Picrodon Temporal range: Late Triassic, Rhaetian PreꞒ Ꞓ O S D C P T J K Pg N

Scientific classification
- Kingdom: Animalia
- Phylum: Chordata
- Class: Reptilia
- Clade: Archosauria
- Genus: †Picrodon Seeley, 1898
- Species: †P. herveyi
- Binomial name: †Picrodon herveyi Seeley, 1898

= Picrodon =

- Authority: Seeley, 1898
- Parent authority: Seeley, 1898

Possible dinosaur genus

Picrodon is the name given to a genus of archosaur, possibly a sauropodomorph dinosaur, from the Rhaetian of England which was possibly synonymous with the dubious archosaur Avalonianus. The type, and only species, P. herveyi, was named in 1898.

==Discovery and naming==
In 1894, W. A. Sanford described the fossil remains of what he considered to be two large reptiles discovered in the parish of Wedmore, Somerset (Westbury Formation) by Rev. Sydenham H. A. Hervey and Sanford himself. Harry Govier Seeley described the fossils and named two genera: Avalonia (preoccupied; now Avalonianus) and Picrodon; both are based solely on teeth.

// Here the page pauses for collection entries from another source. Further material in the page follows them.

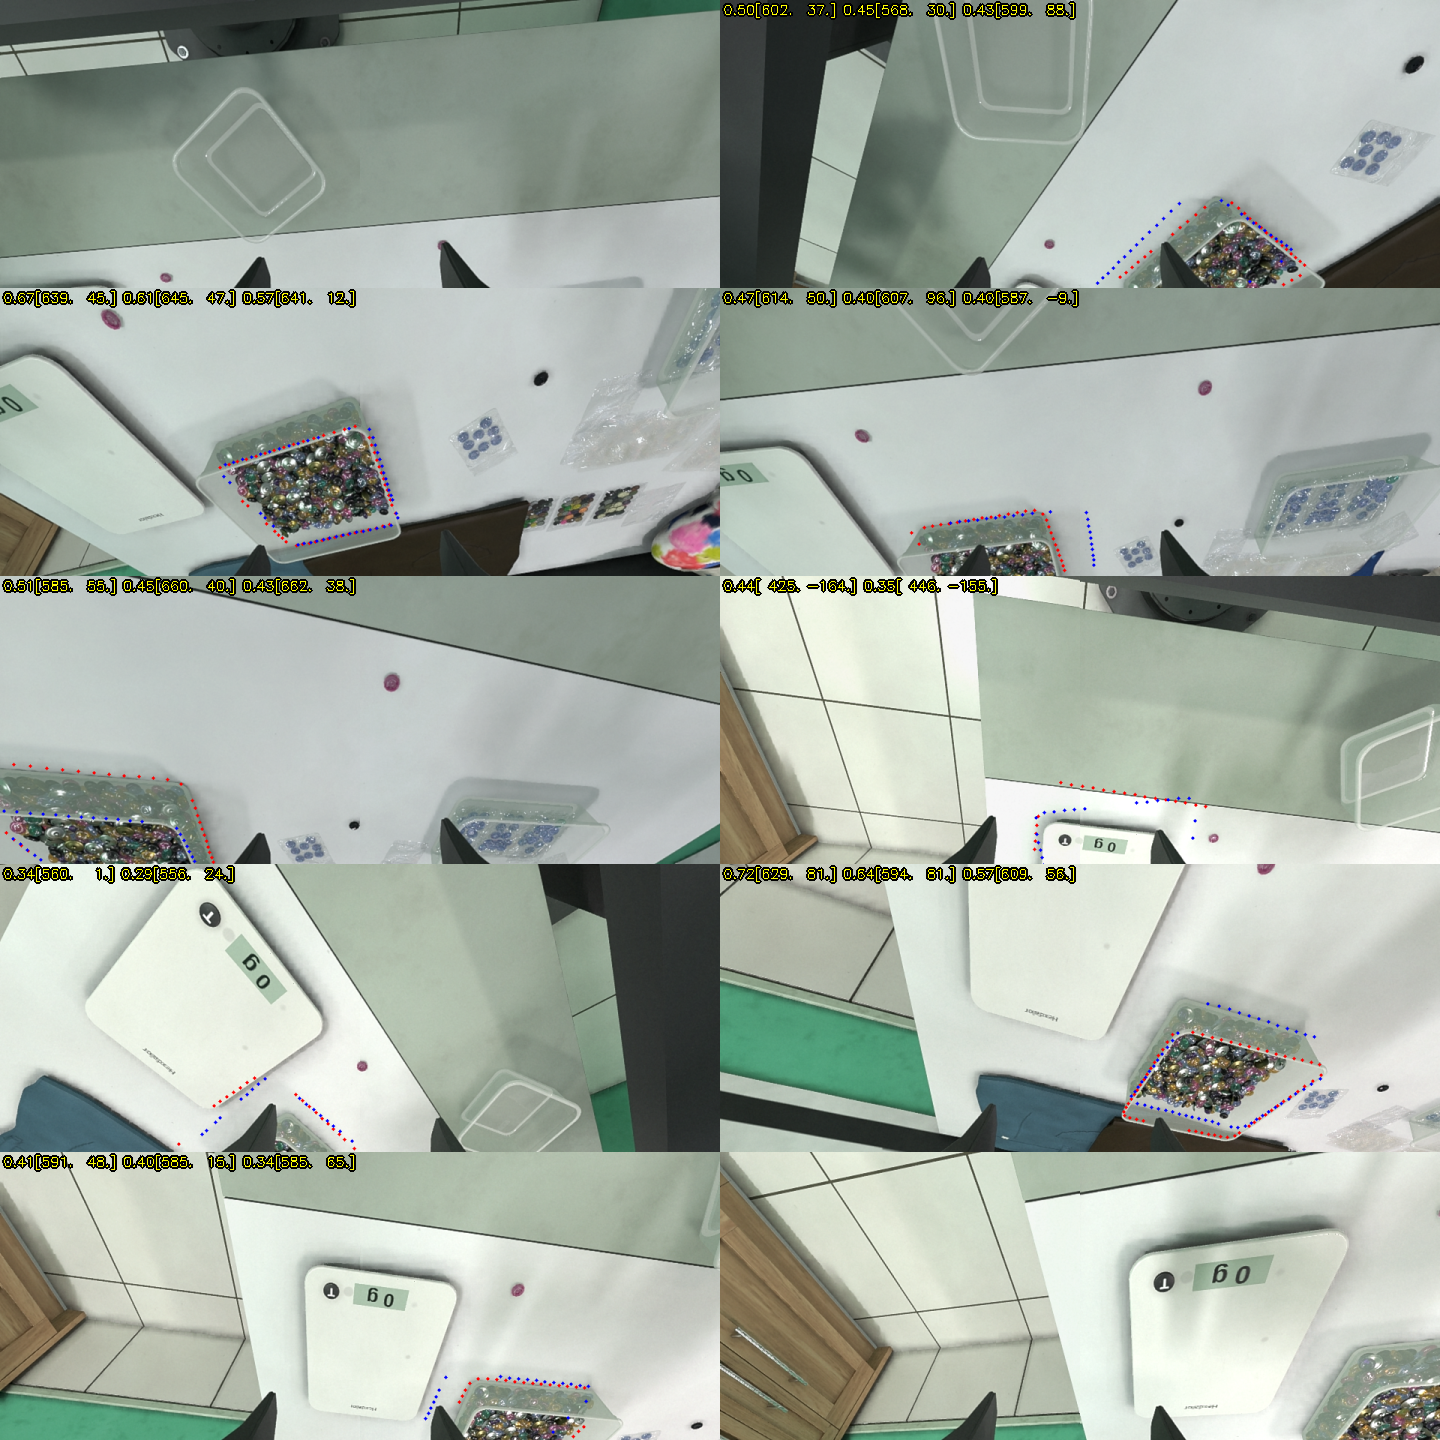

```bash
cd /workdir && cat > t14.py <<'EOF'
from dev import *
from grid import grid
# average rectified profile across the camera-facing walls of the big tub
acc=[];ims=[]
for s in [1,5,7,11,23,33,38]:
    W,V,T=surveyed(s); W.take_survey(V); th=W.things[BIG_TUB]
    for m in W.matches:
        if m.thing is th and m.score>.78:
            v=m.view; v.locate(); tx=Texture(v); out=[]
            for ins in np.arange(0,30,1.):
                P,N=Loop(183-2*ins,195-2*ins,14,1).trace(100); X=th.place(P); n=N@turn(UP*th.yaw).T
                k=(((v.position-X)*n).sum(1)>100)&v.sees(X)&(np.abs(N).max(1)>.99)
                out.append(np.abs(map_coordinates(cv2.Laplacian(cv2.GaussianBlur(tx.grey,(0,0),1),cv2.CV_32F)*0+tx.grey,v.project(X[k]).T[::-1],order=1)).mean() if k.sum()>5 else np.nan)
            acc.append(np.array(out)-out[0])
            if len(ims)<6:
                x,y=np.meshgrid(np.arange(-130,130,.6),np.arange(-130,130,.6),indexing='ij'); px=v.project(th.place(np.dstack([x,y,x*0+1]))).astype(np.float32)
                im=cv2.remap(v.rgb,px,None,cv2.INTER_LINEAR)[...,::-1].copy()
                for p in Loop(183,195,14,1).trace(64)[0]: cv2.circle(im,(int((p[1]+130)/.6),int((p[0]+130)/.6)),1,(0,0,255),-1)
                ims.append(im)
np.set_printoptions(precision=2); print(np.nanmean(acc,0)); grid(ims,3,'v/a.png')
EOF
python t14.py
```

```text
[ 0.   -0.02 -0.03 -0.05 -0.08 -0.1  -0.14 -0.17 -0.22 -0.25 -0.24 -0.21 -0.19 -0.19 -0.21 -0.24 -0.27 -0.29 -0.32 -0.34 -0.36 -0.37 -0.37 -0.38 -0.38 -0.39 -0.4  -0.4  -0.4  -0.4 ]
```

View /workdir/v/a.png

Only a single tooth, holotype BMNH R2875, belonging to P. herveyi is known, making the remains insufficient to make judgments on its diet or its classification; although it is agreed that Picrodon was an archosaur to some degree.

==Classification==
Sanford (1894) classified Picrodon as a reptile, while Seeley (1898) classified Picrodon as a saurian. More modern research however almost certainly places Picrodon within Archosauria; Peter Malcolm Galton (1985) suggested that Picrodon may have been a basal sauropodomorph. Currently, its exact phylogenetic placement within Archosauria remains unknown.